Увидев его, она не потрудилась скрыть потрясение, но понять, был ли сюрприз приятным, оказалось затруднительно.

– Никлаус Микаэльсон, – официально сказала она, демонстрируя присущую каждой светской девице памятливость. А также то, что он не произвел на нее особого впечатления. – Я никак не рассчитывала встретить вас тут в такое раннее время.

Потому что свет дня для таких, как он, хуже яда? Или потому, что у него на лице написаны все излишества предыдущей ночи? Памятуя, как вежливо поддразнивала Вивианн его на протяжении нескольких танцев, не упоминая при этом о крови у него на губах, трудно было сказать, о чем еще она могла решить не говорить.

Он ощутил почти непреодолимую потребность проверить, нет ли на его одежде дыр или пятен.

– Вивианн, сударыня, – повторил он вместо этого, изобразив на лице располагающую улыбку, – если бы я знал, что вы тоже будете здесь, я пришел бы даже раньше, чтобы не упустить ни мгновения в вашем обществе.

Ее ответная улыбка была формальной и механической, а сама она казалась рассеянной. Мимо прогремела уставленная ящиками телега, и Вивианн проводила ее взглядом, словно даже морковь интереснее Клауса Микаэльсона.

– Это совершенно излишне, – сказала она сухо. – В последнее время я, кажется, даже повернуться не могу, чтобы не встретиться с вами.

Невероятно, но ее вроде бы вовсе не радовало такое положение вещей. Неужели при первой встрече он произвел на нее впечатление заурядности? Вид крови может огорчить молодую женщину, это ясно. Но немаленький опыт общения Клауса с женщинами указывал на то, что в дальнейшем такое огорчение нисколько не мешает их заинтересованности. Однако лицо Вивианн не выражало ни страха, ни отвращения, ни любопытства. Может быть, его тянуло к ней именно благодаря этому ее безразличию?

Он горел желанием нежно отвести назад локон черных волос, выбившийся из-под ее чепца и вившийся у ключицы.
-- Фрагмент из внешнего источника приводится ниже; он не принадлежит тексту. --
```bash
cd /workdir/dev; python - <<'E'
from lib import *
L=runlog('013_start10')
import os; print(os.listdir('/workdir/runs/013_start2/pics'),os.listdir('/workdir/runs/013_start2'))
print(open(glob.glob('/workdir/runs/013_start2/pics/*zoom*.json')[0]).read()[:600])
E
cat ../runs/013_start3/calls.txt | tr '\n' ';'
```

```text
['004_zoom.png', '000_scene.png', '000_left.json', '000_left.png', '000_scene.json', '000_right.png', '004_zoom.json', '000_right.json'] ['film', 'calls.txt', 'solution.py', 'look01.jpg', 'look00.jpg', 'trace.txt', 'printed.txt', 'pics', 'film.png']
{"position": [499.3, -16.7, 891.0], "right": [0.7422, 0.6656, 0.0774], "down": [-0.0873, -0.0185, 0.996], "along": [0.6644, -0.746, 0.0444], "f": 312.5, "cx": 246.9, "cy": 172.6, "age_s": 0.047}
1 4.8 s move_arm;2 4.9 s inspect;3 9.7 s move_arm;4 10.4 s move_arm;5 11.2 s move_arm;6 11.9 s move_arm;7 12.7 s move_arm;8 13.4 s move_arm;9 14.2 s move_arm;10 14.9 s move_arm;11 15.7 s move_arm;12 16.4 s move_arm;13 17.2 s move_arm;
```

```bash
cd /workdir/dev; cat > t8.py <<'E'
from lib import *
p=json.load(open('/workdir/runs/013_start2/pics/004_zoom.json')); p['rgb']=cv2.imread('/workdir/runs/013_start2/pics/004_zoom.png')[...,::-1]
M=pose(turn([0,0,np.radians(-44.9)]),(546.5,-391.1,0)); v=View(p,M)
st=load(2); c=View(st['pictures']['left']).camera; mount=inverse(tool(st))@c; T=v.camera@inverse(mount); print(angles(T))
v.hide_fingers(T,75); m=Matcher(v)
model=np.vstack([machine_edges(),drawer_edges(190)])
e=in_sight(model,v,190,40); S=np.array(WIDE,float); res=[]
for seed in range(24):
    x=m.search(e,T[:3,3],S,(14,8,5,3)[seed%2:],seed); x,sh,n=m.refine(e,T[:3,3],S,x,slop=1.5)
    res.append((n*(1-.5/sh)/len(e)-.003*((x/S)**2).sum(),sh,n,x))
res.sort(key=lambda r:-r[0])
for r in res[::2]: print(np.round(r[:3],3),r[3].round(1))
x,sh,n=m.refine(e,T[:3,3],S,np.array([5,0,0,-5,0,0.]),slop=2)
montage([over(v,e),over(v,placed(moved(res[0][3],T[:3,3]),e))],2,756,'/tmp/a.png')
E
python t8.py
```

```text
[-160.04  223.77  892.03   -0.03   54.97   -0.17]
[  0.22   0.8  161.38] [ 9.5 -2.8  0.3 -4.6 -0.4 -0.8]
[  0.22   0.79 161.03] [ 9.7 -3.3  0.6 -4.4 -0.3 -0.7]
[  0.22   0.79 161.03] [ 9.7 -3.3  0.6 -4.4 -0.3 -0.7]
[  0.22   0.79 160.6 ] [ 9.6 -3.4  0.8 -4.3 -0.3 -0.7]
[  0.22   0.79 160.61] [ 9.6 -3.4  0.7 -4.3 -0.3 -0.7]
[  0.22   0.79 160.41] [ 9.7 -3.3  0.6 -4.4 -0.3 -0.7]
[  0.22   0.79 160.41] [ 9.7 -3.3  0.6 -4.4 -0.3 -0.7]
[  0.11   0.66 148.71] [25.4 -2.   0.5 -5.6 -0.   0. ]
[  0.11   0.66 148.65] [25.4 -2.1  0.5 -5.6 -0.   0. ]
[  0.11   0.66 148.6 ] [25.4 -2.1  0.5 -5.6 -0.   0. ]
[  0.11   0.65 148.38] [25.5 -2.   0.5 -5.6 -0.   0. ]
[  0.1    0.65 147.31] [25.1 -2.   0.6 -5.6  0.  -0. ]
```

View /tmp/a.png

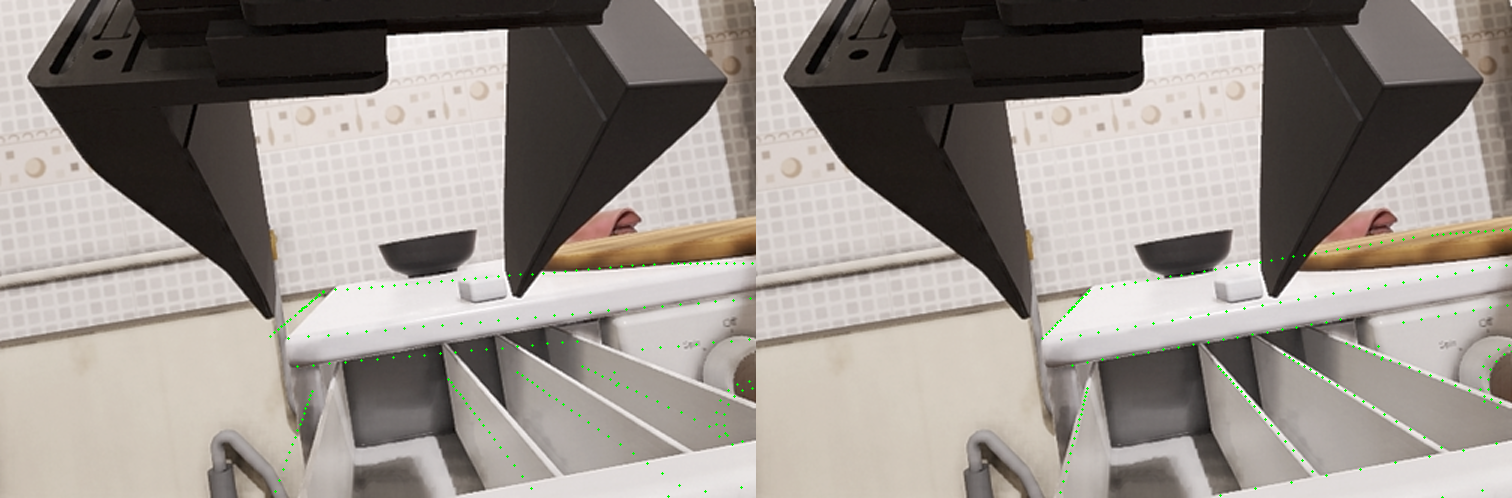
А потом, возможно, обвить руками тонкую талию, притянуть девушку к себе и поцеловать. И может быть, укусить ее, совсем легонько, тоже. Тогда-то она непременно начнет испытывать к нему настоящие чувства.

– Кстати, о неожиданном удовольствии, – проговорил он, – я до сих пор не имел возможности поздравить вас с помолвкой. Вы, должно быть, безумно счастливы.

– Безумно, – подтвердила она, напрочь игнорируя саркастичность его тона. – Спасибо за добрые пожелания.

– Я высказал бы их более своевременно, если бы вы упомянули о помолвке, когда мы впервые встретились, – сказал Клаус.

Не то чтобы его действительно это заботило, но он был уверен, что Вивианн поняла намек на то, что она держала его в неведении так долго, как только смогла. Женщина, избегающая упоминать собственную помолвку, обычно имеет на это какую-то причину, и обычно она заключается в неодобрении жениха. Вивианн может не демонстрировать никаких признаков интереса, но на уме у нее точно какая-то игра. Он чувствовал, что так и есть. Она слишком много знала о нем, чтобы на самом деле интересоваться им так мало, как пыталась изобразить.

– Я думала, вы знаете! – без запинки ответила она, вздернув бровь. – В конце концов, вы же явились на званый вечер в честь помолвки.

– Я вломился на званый вечер. Без приглашения, – поправил он. – Я просто искал приличное шампанское.